Wash Sale Rules and Your Basis, by Stephen S. Meredith, CPA, PLL,
Introduction by Van K. Tharp

Trading Tip

Don’t Underestimate the Risk of Having a Big Loss Hit Your Strategy, By D.R. Barton, Jr.

Listening In...

Tharp's Recommends 50k-100k to Start, But What About Forex? 

View this newsletter on-line, or read back issues

 

Feature

Wash Sale Article Introduction, by Van Tharp

I’d really encourage you to read the wash sale article below.  Many traders, brokers, and even accountants do not understand this rule.  For example, I recently signed up for a service with my broker that would automatically generate my schedule D.  That seemed significant because I had over 200 trades.   

However, when it came to wash sales all they did was exclude the losses – they didn’t update the basis.  Thus, I had a significant loss (i.e., $3,000) followed by a nominal gain ($100).   The software simply deleted the loss as wash sale and counted the gain.  

What it should have done is change the basis on the second trade and call it a $2,900.   Thus, Steve’s article could save you thousands of dollars. --Van

 

Tax Tip

Wash Sale Rules and Your Basis

by

Stephen S. Meredith, CPA, PLL

 

Most securities investors are generally aware of the Wash Sale Rules under Internal Revenue Code section §1091.  Those rules, like most of the code, are complex and have exceptions that might affect you.  If you understand them, the rules can be used effectively to help you in designing your trading system, thereby increasing your net profits.

Code section §1091(a) is summarized by the following: No LOSS can be claimed if you sell a stock and purchase the same stock (or an option to buy the same stock) within 30 days before or after the date of the sale.  Securities Dealers are exempt from this rule because they treat all their stock as inventory under other code sections.  Traders making the election under §475(f) are not the same as Dealers, and therefore the wash sale rules still apply.

How do you calculate your basis in the new stock if the wash sale rules apply?  Under §1091(d) the new basis “shall be the basis of the stock or securities so sold or disposed of, increased or decreased, as the case may be, by the difference, if any, between the price at which the property was acquired and the price at which such substantially identical stock or securities were sold or otherwise disposed of.”

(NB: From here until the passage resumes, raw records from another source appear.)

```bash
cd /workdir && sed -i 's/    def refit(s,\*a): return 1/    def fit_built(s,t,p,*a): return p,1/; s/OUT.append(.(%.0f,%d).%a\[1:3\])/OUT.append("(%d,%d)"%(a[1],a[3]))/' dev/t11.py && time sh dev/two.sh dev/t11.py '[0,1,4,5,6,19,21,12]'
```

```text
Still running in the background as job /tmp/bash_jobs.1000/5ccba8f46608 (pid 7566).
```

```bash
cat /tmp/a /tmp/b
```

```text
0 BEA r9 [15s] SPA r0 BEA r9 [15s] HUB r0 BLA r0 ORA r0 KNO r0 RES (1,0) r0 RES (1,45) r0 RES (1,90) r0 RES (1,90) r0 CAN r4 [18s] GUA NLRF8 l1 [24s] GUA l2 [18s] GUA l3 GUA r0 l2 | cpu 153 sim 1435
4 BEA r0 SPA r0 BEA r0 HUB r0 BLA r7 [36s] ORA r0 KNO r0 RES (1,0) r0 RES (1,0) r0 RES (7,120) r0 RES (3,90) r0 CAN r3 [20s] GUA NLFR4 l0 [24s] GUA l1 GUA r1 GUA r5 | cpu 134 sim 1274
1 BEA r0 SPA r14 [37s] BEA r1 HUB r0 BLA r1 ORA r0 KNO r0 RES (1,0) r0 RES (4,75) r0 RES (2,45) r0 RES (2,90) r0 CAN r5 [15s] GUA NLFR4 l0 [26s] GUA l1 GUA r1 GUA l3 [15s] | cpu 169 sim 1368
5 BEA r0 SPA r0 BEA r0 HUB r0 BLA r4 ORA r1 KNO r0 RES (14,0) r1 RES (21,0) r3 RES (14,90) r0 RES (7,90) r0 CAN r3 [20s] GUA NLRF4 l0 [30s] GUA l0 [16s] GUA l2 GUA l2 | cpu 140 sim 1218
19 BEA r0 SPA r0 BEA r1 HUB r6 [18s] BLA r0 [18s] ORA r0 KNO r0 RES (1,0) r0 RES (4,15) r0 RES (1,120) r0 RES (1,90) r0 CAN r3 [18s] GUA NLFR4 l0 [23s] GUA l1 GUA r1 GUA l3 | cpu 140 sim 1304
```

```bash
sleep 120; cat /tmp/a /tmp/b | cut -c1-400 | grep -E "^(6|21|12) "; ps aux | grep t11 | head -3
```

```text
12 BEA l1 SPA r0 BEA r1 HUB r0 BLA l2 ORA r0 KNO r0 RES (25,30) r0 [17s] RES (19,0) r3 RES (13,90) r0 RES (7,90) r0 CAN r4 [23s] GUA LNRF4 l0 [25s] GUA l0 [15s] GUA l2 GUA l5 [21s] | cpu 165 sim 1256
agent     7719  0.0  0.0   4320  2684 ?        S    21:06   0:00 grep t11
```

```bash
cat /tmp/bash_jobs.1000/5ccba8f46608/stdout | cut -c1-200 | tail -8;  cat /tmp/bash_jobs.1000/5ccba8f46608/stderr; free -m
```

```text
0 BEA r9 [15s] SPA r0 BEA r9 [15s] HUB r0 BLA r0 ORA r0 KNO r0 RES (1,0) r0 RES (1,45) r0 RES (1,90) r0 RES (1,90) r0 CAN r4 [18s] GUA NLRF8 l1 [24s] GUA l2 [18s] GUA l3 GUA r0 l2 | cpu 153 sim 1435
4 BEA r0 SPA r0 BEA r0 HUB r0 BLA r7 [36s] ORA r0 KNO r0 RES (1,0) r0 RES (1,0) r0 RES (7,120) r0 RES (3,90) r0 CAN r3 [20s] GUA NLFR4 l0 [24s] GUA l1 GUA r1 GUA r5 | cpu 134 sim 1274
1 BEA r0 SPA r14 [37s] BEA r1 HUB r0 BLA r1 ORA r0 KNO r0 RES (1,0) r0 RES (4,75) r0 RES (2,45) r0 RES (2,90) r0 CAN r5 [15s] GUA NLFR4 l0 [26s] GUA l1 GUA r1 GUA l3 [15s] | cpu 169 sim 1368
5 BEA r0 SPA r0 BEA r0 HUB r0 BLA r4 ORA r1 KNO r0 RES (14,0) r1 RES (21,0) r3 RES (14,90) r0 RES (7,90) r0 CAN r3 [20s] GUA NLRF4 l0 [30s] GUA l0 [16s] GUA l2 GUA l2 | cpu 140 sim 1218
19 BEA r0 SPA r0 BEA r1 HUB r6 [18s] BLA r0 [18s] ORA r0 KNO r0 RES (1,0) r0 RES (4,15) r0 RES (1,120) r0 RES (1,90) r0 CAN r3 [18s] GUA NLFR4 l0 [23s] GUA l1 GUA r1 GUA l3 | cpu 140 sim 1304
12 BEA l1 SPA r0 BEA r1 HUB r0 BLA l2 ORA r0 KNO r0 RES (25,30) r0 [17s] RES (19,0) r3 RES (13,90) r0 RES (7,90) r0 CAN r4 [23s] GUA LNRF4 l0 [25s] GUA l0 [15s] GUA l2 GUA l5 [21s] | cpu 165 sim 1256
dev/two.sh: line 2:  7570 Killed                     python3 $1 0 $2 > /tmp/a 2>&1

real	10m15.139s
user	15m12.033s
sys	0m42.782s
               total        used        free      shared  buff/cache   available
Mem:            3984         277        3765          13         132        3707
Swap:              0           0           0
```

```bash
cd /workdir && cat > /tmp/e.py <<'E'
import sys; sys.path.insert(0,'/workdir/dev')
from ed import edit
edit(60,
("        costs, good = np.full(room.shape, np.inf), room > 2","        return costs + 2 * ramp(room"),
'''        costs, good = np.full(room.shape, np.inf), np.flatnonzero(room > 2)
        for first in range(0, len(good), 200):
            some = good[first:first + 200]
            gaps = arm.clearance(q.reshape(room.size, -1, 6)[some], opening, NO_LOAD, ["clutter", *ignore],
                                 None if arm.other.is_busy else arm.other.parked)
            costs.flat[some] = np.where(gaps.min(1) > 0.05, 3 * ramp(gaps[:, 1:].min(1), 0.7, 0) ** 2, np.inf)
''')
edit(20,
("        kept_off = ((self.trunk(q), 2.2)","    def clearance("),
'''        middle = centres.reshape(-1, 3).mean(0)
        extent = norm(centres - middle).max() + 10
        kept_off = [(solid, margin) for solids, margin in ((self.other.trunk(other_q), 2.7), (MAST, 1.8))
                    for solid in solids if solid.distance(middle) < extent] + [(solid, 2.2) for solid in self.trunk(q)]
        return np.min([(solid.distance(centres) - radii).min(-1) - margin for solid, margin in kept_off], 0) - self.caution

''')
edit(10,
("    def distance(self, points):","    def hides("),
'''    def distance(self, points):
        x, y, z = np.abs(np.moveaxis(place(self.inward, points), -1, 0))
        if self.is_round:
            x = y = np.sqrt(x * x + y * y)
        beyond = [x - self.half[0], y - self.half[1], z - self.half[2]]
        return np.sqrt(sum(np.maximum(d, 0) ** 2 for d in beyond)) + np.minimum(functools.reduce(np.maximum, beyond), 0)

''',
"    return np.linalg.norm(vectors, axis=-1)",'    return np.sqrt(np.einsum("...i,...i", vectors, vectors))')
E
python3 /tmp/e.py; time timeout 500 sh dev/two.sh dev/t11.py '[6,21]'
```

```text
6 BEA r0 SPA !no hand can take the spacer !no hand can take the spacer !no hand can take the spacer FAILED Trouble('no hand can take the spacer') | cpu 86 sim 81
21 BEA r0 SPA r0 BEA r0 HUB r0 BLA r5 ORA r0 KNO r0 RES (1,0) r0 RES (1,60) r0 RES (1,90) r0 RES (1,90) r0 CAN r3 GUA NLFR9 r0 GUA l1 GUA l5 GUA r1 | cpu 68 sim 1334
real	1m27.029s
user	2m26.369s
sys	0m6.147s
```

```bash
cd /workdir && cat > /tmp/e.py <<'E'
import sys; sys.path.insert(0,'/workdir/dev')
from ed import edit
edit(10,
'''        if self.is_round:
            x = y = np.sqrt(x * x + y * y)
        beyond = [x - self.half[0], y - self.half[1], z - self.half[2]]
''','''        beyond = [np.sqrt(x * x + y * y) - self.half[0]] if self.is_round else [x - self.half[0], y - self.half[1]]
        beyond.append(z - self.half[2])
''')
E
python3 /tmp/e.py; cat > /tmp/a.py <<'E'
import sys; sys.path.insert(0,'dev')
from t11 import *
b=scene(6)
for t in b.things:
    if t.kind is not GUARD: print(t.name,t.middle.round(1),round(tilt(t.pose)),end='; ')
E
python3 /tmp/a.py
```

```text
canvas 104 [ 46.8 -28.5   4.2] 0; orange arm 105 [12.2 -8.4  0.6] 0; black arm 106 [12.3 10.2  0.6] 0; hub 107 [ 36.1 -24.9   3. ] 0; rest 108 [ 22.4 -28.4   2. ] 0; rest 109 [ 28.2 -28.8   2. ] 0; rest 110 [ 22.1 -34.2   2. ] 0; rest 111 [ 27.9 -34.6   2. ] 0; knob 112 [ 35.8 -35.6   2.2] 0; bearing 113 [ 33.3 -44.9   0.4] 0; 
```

The Treasury Department is supposed to issue regulations to further explain or detail the Code.  In Regulation §1.1091-2 the regulations give two very clear examples of how to compute the basis in the new stock.

Example 1 – Investor/Trader buys a share of X Corporation for $100 in June of 2004.  The stock is sold for $80 on January 15, 2005.  On February 1, 2005 she buys a share in the same company for $90.  The loss is disallowed by the wash sale rule.  The basis is now $110. (Basis of the old share of $100 plus the difference between the cost of the new share $90 over the sale of the old share $80)  This can be better understood by saying that since the loss of $20 is not allowed it is added to the cost of the new stock bought at $90.  The basis of the new share is now $110 and when it is sold later your future gain will be less because your basis has been increased.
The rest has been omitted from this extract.